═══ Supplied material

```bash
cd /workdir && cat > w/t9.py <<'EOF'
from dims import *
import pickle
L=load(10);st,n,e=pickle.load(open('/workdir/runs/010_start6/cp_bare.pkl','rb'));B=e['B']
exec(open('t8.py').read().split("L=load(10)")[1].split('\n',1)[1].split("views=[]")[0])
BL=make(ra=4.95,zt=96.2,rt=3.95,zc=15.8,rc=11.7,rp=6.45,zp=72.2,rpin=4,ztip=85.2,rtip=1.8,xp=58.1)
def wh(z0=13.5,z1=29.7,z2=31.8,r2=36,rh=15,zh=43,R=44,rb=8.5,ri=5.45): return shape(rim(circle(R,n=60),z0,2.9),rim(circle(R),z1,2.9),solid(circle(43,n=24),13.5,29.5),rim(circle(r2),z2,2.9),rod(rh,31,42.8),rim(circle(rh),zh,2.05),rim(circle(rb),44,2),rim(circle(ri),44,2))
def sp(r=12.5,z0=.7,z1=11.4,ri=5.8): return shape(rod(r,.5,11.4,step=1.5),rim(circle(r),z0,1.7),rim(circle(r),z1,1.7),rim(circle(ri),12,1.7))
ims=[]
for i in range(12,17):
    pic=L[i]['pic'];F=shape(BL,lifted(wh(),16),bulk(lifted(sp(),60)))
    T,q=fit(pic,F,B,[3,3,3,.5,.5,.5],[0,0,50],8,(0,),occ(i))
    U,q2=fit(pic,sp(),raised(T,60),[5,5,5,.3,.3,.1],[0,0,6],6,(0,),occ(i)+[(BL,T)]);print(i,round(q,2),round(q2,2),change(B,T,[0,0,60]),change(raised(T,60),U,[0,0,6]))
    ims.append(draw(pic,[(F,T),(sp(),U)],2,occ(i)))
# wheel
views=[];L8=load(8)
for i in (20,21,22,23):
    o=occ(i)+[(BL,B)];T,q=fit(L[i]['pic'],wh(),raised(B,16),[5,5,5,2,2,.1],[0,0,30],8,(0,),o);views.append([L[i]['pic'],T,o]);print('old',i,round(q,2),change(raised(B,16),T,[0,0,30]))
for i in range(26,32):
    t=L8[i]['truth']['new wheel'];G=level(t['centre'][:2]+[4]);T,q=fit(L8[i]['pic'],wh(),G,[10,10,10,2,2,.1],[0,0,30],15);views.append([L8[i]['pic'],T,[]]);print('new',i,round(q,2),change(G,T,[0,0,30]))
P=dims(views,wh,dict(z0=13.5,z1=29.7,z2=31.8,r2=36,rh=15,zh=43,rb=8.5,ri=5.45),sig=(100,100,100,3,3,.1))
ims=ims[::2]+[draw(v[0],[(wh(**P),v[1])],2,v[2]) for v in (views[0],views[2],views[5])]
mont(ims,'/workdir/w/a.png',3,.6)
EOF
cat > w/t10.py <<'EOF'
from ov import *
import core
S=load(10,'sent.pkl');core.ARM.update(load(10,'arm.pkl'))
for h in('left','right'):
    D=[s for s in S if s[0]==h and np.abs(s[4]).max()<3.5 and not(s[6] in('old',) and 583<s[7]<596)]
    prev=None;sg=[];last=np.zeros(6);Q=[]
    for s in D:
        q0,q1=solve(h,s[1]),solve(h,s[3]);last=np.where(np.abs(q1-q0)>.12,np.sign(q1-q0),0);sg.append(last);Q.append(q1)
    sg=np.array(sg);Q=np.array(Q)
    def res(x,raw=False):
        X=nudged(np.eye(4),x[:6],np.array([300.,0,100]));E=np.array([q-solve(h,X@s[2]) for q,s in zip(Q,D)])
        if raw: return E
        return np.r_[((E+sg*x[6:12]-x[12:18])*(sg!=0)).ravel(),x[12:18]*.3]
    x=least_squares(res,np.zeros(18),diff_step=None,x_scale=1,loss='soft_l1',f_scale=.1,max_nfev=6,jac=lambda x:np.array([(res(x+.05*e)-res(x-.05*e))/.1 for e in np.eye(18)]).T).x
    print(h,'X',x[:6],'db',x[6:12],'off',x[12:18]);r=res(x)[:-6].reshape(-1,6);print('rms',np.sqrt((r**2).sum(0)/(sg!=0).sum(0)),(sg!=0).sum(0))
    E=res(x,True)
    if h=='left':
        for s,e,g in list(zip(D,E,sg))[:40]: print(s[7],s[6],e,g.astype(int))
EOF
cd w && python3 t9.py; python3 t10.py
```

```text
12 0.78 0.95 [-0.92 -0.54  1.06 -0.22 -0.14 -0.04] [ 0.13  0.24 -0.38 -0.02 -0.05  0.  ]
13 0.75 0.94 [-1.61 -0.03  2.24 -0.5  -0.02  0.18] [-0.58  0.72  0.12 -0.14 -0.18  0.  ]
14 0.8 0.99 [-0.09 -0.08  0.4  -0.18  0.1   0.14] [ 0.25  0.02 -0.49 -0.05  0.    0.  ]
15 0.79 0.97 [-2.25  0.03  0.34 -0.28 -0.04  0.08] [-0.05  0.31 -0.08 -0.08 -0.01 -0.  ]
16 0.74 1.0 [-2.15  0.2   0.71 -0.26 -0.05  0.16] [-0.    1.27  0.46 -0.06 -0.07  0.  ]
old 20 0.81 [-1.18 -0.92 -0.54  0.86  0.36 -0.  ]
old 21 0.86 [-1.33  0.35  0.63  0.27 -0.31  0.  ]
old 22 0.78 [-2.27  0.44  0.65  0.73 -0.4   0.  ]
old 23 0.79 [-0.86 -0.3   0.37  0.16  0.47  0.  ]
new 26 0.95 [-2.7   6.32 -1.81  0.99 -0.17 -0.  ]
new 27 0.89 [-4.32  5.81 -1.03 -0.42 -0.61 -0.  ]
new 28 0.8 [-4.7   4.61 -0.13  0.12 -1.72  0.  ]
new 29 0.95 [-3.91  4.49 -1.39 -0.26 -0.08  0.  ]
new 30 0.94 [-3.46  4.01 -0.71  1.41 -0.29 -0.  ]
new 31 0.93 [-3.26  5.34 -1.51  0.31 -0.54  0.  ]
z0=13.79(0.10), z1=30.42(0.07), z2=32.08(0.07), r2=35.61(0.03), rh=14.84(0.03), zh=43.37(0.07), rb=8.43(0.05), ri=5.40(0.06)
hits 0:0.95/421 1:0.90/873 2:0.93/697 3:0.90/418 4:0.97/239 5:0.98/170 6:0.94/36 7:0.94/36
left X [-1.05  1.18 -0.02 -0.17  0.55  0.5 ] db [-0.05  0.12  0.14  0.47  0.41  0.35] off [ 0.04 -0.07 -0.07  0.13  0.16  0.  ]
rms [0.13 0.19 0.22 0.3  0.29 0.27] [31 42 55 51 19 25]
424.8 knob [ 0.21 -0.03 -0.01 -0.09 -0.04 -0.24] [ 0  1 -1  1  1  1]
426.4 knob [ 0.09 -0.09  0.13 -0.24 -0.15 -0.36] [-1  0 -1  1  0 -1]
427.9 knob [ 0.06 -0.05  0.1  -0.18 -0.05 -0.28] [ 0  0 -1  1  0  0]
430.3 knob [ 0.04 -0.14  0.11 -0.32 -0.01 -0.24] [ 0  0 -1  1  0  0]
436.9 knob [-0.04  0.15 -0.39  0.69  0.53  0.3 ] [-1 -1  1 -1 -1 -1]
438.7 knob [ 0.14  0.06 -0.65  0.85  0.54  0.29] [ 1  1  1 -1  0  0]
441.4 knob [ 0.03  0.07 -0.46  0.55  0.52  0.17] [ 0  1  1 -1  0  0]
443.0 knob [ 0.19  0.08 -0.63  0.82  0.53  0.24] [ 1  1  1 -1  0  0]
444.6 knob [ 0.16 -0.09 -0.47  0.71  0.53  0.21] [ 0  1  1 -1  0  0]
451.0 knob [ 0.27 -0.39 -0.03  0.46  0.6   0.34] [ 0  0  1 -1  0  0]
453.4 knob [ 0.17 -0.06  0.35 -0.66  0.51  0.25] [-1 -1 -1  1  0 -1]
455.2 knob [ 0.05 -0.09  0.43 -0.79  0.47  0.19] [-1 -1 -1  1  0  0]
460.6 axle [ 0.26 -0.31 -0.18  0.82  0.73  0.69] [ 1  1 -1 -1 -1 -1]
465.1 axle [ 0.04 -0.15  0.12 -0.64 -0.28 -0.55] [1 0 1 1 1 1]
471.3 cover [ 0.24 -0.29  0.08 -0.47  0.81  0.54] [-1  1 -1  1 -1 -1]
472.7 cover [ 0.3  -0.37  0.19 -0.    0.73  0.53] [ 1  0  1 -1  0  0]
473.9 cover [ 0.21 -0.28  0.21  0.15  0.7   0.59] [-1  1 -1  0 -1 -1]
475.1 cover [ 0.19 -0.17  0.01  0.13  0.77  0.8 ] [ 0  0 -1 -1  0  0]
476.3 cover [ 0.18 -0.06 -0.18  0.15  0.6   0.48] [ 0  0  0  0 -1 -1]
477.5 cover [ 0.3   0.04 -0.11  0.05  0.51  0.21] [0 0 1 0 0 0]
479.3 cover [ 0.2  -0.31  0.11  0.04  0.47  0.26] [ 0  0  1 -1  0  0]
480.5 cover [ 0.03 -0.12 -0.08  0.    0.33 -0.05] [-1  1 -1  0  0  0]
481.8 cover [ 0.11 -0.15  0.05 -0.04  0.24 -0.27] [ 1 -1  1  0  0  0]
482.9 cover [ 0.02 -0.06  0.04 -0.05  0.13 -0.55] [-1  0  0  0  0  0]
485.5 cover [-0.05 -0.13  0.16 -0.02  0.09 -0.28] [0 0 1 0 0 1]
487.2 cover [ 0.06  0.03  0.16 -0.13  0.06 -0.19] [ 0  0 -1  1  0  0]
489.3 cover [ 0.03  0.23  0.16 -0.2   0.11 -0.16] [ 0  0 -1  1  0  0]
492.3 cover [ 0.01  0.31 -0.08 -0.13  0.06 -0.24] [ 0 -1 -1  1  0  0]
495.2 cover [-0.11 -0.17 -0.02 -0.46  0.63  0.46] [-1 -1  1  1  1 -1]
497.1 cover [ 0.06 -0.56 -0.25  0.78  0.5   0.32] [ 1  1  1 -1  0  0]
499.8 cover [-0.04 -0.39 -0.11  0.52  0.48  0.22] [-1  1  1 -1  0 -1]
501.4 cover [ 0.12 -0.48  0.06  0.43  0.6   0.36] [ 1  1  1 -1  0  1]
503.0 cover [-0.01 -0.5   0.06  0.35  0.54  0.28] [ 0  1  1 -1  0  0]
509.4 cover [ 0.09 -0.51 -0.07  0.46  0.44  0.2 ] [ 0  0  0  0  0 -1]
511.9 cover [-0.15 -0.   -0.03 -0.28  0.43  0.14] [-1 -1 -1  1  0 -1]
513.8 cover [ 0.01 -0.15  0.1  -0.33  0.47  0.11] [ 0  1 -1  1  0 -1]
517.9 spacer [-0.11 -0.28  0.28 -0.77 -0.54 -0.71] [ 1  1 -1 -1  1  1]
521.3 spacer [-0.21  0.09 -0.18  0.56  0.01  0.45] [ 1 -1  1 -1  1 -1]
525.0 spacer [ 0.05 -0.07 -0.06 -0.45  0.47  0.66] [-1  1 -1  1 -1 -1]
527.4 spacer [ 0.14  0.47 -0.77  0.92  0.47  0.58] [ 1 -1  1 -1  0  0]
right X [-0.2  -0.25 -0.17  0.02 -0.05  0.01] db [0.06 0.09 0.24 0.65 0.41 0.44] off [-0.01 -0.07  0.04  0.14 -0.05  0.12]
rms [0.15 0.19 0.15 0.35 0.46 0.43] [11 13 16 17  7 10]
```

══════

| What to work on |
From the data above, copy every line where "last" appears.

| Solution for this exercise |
    prev=None;sg=[];last=np.zeros(6);Q=[]
        q0,q1=solve(h,s[1]),solve(h,s[3]);last=np.where(np.abs(q1-q0)>.12,np.sign(q1-q0),0);sg.append(last);Q.append(q1)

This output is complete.